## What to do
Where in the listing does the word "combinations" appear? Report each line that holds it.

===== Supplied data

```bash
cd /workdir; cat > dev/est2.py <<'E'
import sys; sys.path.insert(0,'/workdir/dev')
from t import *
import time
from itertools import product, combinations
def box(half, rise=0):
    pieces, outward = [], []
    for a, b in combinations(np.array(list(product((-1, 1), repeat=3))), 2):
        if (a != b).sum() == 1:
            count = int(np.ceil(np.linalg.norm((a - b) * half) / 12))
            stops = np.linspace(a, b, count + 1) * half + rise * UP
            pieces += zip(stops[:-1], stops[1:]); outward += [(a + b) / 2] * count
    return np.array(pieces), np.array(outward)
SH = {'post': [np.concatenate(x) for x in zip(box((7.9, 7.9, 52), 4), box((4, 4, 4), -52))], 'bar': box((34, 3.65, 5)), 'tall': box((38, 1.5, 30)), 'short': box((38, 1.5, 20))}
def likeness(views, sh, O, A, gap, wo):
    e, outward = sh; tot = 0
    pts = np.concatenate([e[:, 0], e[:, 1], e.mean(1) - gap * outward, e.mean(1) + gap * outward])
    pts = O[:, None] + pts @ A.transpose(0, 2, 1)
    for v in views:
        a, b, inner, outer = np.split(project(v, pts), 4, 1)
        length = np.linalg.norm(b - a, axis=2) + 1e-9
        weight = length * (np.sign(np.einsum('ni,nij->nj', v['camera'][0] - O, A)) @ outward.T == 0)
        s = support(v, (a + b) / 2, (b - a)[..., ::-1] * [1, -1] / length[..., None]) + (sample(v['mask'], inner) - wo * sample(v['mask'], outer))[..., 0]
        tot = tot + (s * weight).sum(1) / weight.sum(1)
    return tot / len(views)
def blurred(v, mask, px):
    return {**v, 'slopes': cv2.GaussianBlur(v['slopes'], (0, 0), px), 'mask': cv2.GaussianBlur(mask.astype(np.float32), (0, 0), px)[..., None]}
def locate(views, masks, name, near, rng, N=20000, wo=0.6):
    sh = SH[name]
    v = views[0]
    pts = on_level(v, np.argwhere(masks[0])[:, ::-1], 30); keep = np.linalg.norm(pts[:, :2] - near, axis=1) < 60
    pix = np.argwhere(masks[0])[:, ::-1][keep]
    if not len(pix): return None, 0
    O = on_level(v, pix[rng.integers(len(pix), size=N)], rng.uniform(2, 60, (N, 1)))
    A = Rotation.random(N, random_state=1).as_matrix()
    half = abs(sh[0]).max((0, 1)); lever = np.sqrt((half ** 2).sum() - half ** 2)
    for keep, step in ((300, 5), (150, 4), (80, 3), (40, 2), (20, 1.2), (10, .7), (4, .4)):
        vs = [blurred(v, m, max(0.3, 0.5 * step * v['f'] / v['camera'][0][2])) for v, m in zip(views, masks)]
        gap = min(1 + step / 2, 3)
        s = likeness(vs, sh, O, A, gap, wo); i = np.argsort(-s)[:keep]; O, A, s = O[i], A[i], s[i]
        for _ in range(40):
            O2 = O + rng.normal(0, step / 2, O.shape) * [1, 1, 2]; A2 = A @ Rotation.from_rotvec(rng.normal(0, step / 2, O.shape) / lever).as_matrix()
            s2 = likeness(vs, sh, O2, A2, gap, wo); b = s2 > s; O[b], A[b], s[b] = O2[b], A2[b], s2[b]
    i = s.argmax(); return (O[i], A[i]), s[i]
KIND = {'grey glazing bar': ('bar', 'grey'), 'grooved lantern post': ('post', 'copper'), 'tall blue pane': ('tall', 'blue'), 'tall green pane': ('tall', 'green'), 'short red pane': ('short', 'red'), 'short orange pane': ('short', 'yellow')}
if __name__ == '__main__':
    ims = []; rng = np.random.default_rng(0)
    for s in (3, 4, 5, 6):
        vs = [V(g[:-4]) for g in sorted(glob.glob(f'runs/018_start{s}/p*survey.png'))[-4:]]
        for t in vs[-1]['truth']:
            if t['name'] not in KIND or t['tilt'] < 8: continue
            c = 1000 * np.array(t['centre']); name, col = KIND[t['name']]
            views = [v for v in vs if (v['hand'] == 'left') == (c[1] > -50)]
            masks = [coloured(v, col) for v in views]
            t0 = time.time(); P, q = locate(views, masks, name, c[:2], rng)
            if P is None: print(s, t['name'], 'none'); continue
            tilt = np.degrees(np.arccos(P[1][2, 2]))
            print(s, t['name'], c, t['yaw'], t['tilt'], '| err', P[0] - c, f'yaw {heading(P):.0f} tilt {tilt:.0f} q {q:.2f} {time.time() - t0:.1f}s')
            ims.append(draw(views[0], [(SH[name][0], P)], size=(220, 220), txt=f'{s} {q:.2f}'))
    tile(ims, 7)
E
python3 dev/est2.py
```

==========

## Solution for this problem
from itertools import product, combinations
    for a, b in combinations(np.array(list(product((-1, 1), repeat=3))), 2):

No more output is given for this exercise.